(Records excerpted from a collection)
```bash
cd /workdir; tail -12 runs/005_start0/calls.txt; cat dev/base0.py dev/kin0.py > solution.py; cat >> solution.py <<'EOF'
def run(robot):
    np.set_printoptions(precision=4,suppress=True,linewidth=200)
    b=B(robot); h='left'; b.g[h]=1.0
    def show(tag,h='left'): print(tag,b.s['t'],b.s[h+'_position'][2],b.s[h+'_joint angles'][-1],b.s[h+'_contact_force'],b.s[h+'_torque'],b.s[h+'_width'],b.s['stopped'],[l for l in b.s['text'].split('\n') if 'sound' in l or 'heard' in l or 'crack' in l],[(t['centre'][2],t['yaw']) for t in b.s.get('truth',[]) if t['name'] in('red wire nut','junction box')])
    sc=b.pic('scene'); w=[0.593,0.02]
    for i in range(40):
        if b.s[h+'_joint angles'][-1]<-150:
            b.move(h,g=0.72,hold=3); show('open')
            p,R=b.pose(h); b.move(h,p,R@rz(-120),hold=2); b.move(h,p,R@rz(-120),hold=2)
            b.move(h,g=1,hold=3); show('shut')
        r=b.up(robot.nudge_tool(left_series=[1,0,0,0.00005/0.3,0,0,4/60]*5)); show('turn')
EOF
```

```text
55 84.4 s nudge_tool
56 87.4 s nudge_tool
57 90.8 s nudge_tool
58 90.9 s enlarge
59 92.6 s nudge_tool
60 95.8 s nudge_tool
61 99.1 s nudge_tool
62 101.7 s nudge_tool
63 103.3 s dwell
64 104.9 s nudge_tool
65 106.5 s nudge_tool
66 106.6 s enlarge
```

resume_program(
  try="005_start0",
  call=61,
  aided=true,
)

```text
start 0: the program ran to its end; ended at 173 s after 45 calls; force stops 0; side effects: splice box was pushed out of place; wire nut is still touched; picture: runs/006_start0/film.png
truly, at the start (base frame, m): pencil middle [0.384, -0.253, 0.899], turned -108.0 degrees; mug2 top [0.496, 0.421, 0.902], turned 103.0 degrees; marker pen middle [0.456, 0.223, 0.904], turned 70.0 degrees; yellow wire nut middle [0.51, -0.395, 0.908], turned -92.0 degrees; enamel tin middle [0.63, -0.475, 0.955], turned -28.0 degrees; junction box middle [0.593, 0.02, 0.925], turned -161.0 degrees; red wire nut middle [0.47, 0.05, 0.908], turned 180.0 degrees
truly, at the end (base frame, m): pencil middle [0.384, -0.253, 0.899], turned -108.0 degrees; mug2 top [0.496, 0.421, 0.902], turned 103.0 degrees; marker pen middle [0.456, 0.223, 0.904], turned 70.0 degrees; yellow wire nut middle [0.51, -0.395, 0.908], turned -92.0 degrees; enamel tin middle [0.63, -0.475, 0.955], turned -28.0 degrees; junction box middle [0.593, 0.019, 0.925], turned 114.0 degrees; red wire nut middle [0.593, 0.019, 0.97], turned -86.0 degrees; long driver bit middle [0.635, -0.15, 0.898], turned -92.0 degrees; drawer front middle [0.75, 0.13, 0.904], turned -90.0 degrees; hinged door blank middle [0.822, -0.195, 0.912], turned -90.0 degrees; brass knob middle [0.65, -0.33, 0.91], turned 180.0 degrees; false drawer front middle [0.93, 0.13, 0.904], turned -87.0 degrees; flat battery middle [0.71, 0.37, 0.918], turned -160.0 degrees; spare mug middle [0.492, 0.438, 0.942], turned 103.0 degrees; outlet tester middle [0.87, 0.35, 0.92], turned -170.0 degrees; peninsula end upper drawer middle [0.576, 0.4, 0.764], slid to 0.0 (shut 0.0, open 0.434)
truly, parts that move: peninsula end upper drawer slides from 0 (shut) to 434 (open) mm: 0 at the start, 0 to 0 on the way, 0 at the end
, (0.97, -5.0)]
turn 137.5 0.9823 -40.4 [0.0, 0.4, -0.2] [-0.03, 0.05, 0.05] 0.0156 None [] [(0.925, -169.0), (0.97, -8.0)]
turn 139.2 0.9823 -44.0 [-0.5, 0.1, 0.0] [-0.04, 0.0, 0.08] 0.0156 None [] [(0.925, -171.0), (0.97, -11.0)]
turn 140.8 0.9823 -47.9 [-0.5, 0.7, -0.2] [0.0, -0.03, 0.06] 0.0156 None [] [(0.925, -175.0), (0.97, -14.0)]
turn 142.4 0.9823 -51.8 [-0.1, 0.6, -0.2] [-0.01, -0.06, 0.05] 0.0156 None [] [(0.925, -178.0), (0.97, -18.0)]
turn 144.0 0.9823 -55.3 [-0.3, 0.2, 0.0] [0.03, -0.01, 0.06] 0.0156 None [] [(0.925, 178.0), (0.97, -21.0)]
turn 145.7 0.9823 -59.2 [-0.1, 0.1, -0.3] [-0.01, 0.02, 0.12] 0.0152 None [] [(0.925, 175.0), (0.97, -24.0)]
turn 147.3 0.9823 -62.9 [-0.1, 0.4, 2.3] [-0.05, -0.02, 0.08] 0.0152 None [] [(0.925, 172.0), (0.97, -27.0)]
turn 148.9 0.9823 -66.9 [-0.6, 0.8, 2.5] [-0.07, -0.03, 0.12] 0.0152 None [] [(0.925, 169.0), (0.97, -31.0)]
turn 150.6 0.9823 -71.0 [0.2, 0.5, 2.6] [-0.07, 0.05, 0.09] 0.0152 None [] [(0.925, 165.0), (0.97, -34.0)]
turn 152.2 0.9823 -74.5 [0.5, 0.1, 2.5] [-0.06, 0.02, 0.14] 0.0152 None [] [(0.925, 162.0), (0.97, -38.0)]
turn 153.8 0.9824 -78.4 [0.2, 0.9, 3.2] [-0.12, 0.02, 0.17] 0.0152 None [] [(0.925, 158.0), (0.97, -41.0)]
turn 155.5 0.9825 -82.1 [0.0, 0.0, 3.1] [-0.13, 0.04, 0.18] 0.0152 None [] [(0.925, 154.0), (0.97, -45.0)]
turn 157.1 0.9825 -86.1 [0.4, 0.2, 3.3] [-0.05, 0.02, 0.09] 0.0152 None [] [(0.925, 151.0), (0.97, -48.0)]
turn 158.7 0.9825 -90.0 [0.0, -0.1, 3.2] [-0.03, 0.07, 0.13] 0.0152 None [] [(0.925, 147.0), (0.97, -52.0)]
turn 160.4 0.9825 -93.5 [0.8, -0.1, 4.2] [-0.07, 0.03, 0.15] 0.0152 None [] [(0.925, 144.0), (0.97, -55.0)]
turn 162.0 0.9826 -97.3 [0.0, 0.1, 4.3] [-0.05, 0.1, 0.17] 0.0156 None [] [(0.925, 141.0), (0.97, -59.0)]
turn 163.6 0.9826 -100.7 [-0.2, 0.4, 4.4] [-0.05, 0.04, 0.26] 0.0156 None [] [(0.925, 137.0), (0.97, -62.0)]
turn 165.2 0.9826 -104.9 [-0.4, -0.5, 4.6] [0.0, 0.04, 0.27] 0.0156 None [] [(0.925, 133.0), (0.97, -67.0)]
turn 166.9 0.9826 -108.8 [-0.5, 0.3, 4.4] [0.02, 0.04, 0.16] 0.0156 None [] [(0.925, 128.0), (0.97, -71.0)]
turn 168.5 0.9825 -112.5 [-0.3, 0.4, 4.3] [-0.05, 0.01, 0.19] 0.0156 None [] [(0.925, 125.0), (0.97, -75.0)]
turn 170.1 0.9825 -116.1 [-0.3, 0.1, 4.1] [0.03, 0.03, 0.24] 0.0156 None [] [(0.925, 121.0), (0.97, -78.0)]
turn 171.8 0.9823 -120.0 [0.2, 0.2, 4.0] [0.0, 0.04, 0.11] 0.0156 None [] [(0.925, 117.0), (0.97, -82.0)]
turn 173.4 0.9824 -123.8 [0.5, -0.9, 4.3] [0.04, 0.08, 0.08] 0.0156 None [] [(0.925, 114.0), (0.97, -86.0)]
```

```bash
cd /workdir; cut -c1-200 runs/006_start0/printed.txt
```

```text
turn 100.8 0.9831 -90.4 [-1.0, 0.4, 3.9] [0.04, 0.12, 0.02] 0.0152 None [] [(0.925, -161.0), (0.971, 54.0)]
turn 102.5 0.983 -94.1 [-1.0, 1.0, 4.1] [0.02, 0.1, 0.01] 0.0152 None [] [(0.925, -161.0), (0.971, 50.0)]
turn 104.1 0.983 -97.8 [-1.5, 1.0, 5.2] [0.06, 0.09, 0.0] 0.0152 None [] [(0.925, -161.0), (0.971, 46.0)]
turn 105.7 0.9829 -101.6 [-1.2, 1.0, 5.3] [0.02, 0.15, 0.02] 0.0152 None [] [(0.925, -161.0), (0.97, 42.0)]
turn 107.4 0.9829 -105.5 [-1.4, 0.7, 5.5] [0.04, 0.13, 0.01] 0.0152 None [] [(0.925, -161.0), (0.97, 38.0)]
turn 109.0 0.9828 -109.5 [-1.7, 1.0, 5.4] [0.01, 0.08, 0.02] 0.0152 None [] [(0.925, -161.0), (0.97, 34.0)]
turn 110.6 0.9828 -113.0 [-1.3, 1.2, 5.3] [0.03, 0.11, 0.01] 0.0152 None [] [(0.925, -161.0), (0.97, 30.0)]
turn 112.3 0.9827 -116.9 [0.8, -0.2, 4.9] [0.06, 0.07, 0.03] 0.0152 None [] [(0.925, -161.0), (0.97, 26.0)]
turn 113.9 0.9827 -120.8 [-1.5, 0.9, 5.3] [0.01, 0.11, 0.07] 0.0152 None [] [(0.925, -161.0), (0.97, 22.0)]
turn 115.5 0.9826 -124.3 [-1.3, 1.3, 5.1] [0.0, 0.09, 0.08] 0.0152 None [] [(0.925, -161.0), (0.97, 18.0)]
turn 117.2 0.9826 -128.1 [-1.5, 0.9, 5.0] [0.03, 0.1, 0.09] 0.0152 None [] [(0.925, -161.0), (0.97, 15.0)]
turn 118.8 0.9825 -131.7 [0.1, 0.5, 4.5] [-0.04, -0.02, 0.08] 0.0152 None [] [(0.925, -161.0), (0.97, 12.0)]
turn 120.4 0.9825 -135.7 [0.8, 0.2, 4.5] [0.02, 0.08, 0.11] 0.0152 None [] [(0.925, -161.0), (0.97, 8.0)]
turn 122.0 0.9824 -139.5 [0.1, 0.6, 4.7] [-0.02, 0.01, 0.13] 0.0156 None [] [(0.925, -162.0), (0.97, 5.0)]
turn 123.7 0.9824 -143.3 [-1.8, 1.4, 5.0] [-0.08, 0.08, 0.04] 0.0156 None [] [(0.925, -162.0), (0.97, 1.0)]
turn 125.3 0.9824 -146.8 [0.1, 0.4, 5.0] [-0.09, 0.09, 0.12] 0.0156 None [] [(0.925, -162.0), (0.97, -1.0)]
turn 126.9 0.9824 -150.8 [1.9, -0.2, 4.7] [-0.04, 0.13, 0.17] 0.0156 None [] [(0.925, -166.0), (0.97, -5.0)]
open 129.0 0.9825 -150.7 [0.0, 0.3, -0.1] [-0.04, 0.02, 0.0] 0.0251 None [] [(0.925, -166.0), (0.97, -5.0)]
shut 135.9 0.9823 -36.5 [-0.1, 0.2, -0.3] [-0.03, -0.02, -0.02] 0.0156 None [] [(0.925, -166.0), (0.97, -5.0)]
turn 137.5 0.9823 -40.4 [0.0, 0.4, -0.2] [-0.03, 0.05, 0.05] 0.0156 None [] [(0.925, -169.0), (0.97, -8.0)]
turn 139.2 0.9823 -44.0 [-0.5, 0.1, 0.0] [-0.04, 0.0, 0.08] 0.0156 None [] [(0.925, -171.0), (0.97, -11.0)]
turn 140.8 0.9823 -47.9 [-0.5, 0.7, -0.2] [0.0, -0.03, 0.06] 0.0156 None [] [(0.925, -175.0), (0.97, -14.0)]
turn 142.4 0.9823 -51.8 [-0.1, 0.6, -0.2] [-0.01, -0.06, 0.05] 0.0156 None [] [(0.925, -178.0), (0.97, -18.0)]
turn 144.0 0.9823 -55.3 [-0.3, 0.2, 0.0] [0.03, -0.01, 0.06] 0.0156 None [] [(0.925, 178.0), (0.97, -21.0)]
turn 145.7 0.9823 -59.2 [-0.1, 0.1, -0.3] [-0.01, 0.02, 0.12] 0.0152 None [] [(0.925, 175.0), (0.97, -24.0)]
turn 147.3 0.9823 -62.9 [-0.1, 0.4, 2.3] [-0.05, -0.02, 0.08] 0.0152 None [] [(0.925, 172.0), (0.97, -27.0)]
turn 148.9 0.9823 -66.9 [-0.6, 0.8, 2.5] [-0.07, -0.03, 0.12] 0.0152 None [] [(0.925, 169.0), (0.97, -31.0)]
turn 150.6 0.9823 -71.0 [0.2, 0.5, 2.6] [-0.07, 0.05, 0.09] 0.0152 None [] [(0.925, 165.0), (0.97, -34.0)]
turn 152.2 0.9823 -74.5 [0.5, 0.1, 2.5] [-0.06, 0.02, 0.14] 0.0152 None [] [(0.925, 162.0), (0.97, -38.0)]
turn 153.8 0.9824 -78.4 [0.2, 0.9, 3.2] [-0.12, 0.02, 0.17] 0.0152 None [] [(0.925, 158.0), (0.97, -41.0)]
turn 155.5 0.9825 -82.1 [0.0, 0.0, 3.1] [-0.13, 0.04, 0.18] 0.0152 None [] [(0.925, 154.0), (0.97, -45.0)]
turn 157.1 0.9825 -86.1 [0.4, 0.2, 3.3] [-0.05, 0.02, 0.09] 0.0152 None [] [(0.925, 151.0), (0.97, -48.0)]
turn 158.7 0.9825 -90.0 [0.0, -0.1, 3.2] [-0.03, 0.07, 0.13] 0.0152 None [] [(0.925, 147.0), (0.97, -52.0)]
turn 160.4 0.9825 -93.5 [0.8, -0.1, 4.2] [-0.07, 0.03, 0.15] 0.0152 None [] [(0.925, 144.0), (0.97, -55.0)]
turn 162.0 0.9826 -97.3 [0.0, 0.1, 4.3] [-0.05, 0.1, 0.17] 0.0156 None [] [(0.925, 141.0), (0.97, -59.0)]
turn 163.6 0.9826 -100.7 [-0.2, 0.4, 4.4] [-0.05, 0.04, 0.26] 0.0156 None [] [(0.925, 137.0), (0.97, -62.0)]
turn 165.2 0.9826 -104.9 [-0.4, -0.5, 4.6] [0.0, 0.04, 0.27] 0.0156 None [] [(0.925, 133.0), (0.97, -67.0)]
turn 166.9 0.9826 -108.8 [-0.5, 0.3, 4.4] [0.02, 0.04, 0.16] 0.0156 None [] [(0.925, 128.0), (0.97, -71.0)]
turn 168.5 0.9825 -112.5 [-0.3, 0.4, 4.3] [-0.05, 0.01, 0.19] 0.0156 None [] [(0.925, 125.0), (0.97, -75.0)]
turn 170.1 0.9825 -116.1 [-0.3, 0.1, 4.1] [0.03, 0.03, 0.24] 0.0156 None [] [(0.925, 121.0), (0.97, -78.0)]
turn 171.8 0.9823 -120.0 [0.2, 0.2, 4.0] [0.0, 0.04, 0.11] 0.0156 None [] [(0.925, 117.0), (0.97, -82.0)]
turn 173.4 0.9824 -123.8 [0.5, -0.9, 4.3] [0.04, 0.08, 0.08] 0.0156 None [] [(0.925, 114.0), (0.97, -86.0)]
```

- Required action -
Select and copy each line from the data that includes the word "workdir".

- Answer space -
cd /workdir; tail -12 runs/005_start0/calls.txt; cat dev/base0.py dev/kin0.py > solution.py; cat >> solution.py <<'EOF'
cd /workdir; cut -c1-200 runs/006_start0/printed.txt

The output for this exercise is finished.